For a capacitor, the rate of change of the voltage is equal to the current divided by the capacitance:

dv i

---- = ---

dt C

For a constant current, the voltage changes at a constant rate.

Two 150F capacitors in series will have a capacitance of 75F. For a current of, say, 30 mA, the rate of change of the voltage will be 0.03/75, or 0.4 mV / s. If the series combination of the capacitors is charged to its limit, 5.4V, and the critical voltage is, say, 4.5V, it'll hit that voltage in (5.4 - 4.5) / 0.0004 = 2250 s, or 37 1/2 minutes.
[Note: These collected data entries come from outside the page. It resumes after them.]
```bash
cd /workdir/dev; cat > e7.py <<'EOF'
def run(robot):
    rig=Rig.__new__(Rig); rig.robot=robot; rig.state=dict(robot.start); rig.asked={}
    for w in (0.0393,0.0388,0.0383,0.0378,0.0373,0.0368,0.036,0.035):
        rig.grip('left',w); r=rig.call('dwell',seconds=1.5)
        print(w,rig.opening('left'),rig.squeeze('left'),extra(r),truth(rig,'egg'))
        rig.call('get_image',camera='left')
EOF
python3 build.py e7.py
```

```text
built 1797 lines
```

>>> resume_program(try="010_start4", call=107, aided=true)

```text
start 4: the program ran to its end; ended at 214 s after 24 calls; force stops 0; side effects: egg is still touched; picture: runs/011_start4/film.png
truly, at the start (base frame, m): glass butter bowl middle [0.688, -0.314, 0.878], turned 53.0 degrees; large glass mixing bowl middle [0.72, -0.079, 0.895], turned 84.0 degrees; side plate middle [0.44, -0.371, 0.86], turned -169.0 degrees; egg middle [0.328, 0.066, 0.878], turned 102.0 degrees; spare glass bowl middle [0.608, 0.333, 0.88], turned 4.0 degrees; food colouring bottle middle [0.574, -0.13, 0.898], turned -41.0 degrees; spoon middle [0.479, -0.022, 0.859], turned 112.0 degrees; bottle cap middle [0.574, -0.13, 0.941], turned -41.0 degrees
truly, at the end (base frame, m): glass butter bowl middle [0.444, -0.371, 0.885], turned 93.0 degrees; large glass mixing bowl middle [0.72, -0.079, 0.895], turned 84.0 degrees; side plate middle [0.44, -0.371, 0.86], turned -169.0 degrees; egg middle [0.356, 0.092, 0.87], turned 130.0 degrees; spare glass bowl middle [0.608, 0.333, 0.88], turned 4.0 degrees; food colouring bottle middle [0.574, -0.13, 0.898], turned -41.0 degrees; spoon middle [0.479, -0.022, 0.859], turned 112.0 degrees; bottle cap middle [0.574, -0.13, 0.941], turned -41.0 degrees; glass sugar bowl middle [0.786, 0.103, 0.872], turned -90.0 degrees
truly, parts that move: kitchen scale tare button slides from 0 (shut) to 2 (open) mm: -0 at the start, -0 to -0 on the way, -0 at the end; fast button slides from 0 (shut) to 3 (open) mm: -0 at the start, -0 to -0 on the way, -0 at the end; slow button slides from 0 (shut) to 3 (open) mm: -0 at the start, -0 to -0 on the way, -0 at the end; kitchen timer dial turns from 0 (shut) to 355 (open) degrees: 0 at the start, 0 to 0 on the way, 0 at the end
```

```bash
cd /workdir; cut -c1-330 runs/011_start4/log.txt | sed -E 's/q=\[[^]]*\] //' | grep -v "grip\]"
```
Taking the positive terminal as the terminal that's, well, more positive, and the direction of current as out of the capacitor, the general formula for the time it takes a capacitor to discharge from an initial voltage

V_{i} to a final voltage

V_{f} is:

i * t

( V_{i} - V_{f} ) = --------

C

and that resolves to:

( Vi - Vf ) * C

------------------ = t

i

The same formula applies for charging the capacitors -

Vf is bigger than

Vi, making the voltage term negative, and the current goes into the capacitor, making

i negative, so the quotient is positive. Using the formula, it takes 75 amp-seconds for each volt of charging. At 1/2 amp, it'll take thirteen and a half minutes to charge the capacitors from a fully discharged state to 5.4V. It'll take nearly two and a half minutes to get it from 4.5V to 5.4V at 1/2 amp.

Directly answering the question:

But how long is 2 150F cap's in Series giving a little over 5v going to power a standard Arduino Uno?

Translating "a little more than 5V" to, "exactly 5V," and adding the notion that the capacitors start at 5.4V, the answer comes to

( 30 / ( Arduino supply current in amps ) ) seconds.

I don't find any really credible estimates for the supply current of the UNO, but I'll guess that it's about 30 mA, making the time come to a neat 1000 seconds, nearly 17 minutes.